またカフは簡単に取り外し・接続が可能なワンタッチ仕様で患者様の腕周りに合わせて取り替えが可能。腕帯はエタノールなどで消毒可能なナイロン製を採用し、衛生面にも優れています。
HRジョイントを活用すれば簡単に自動でデータ転送することも可能です。
測定方式 | オシロメトリック法 | 適応腕周り | 22~32cm |
---|---|---|---|
メモリ機能 | 前回値メモリ | 不規則脈波機能 | – |
平均値機能 | – | データ転送 | 〇 |
その他機能 | カフコネクタワンタッチ接続、選べる測定モード、ダブルカフ方式、ブザー消音機能、自動パワーオフ機能 | 電源タイプ | 単4形乾電池2本、DC3.0又は2.4V |
サイズ | 63 × 46 × 175mm | 重量 | 約120g |
家庭用上腕式血圧計 HEM-7120 / オムロン(OMRON)
オムロンのベストセラー血圧計
家庭用上腕式血圧計 HEM-7120 / オムロン(OMRON)
4,980円(税込)※相場(楽天参考)家庭用血圧計は、低価格でコストパフォーマンスに優れているという点も大きな特徴です。オムロンのHEM-7120は、操作性が高く、測定値の見やすさなどバランスの取れた人気モデルです。

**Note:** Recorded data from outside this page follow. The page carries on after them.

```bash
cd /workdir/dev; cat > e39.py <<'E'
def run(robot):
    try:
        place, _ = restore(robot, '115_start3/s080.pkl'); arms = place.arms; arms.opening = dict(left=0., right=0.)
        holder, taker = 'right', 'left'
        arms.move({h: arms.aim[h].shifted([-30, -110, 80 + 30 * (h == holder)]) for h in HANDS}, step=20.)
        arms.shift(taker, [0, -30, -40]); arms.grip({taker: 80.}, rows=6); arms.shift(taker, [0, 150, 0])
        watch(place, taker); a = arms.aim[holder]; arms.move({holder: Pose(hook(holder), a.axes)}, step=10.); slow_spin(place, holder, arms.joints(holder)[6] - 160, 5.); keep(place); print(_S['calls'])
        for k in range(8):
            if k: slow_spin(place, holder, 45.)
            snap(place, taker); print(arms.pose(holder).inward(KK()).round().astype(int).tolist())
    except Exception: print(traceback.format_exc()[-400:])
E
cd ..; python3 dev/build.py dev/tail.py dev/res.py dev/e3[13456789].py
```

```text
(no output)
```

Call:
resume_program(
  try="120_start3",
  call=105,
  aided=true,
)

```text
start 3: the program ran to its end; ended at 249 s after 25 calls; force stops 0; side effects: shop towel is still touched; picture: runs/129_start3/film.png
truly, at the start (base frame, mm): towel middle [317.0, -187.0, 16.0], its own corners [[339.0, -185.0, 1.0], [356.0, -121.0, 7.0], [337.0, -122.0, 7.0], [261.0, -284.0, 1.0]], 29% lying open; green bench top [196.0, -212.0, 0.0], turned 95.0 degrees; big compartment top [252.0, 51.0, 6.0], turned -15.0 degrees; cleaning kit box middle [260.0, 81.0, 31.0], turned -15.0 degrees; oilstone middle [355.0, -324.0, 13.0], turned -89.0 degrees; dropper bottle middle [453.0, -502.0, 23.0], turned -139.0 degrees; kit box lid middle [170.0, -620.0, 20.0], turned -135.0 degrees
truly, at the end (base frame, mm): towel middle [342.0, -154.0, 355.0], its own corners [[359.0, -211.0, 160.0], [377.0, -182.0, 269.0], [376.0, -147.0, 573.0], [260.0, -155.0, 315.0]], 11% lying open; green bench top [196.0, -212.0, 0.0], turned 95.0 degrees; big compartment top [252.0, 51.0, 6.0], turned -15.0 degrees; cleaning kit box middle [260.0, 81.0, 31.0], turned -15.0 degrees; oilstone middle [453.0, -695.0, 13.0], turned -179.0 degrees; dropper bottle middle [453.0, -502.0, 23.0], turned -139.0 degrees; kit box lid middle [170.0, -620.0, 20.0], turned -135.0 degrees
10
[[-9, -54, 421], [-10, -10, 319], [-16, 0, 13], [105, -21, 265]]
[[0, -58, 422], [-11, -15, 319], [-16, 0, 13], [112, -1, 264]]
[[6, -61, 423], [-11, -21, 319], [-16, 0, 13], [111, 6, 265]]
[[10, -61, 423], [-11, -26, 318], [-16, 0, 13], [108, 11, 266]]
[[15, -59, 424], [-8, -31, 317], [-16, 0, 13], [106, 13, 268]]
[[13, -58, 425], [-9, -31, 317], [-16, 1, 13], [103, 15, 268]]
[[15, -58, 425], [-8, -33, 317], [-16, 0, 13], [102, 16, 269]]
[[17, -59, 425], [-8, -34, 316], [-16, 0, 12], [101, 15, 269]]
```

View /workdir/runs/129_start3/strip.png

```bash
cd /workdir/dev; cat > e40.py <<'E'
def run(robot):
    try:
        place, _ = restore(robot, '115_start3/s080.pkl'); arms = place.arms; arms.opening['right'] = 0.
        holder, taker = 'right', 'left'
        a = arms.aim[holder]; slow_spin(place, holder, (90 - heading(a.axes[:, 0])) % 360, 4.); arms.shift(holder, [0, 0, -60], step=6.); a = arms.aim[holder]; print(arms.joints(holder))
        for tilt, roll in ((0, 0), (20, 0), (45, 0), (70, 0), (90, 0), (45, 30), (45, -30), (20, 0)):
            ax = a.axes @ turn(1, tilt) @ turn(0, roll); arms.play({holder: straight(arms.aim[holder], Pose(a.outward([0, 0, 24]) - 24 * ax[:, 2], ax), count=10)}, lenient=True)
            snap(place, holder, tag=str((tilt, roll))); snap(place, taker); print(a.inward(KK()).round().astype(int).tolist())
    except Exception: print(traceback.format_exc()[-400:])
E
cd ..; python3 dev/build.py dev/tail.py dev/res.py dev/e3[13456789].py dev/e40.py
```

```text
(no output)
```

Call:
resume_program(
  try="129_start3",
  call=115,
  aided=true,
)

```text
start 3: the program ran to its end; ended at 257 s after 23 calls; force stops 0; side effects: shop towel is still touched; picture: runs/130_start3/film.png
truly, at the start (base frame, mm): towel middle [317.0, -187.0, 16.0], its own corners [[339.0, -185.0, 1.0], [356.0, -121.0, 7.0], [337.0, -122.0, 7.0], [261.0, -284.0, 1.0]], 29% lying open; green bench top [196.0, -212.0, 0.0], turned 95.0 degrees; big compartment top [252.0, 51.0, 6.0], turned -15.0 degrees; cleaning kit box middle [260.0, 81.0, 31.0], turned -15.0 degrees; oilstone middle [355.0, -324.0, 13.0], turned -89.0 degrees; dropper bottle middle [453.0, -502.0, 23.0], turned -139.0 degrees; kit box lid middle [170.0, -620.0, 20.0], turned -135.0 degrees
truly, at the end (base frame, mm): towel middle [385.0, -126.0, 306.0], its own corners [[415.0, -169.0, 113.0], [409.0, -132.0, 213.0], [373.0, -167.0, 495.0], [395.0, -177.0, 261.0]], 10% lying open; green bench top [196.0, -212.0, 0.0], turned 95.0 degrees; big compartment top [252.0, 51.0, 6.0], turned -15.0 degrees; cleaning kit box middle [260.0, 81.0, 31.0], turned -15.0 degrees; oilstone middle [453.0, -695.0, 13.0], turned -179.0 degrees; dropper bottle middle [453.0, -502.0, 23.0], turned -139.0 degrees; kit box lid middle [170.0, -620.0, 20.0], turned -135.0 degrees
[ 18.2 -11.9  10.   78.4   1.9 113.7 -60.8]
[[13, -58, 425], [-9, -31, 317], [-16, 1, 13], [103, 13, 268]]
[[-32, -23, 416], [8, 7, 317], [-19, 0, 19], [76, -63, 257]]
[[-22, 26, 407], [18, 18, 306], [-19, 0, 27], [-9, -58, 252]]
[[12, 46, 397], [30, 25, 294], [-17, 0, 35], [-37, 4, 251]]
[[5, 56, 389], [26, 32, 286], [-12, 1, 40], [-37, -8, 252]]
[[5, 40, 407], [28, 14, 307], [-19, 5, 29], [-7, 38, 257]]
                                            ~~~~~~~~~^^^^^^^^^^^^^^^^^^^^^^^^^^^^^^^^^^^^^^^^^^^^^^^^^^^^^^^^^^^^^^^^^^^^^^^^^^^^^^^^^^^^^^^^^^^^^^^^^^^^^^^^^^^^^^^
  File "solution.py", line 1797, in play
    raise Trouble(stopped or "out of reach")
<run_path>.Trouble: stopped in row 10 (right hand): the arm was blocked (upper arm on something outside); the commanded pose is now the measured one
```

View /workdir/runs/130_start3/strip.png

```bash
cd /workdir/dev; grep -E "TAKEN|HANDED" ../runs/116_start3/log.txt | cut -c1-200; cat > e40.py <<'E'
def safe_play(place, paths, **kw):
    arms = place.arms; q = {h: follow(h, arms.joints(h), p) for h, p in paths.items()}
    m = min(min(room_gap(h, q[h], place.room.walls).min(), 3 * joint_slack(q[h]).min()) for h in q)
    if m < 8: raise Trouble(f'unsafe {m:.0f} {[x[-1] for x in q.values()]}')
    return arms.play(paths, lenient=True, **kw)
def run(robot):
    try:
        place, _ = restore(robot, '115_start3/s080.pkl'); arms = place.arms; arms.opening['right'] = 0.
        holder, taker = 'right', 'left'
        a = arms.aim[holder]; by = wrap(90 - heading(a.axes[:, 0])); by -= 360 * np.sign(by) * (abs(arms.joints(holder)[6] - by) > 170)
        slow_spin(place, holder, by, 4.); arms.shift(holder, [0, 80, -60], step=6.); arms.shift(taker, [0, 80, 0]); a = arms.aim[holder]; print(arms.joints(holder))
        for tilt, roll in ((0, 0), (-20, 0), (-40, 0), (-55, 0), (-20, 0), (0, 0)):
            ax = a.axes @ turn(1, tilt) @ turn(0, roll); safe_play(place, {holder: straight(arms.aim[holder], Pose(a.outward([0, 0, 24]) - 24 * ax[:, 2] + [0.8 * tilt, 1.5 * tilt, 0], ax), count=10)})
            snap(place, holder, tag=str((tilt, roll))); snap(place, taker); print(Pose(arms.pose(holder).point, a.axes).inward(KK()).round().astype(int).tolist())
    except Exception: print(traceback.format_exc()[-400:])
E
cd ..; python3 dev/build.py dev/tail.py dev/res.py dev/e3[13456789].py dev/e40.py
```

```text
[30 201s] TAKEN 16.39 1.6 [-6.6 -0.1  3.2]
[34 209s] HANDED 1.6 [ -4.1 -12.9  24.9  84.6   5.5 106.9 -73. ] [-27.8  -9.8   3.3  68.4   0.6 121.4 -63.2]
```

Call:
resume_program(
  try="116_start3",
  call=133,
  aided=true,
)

前回の測定値を確認できる前回値メモリ機能も搭載し、測定時に血圧値を比較することも可能です。
測定方式 | インテリセンス | 適応腕周り | 22~32cm |
---|---|---|---|
メモリ機能 | 前回値メモリ | 不規則脈波機能 | 〇 |
平均値機能 | – | スマートフォン連動 | – |
ユーザー管理機能 | – | 電源タイプ | 単4形乾電池4本、ACアダプタ(別売) |
ゆるみ・姿勢チェック | – | その他機能 | 測定ミスお知らせ |
サイズ | 103 × 80 × 129mm | 重量 | 約250g |
まとめ
医療用血圧計と家庭用血圧計は、どちらも同じ血圧測定を目的としていますが、測定値基準、機能、価格には大きな違いがあります。
また現在では減少傾向にありますが、「水銀血圧計」や「アネロイド血圧計」は専門的知識がないと扱うことができません。
一方で、家庭用血圧計は、専門的知識がなくても手軽に扱うことができ、コストパフォーマンスにも優れていることが特徴です。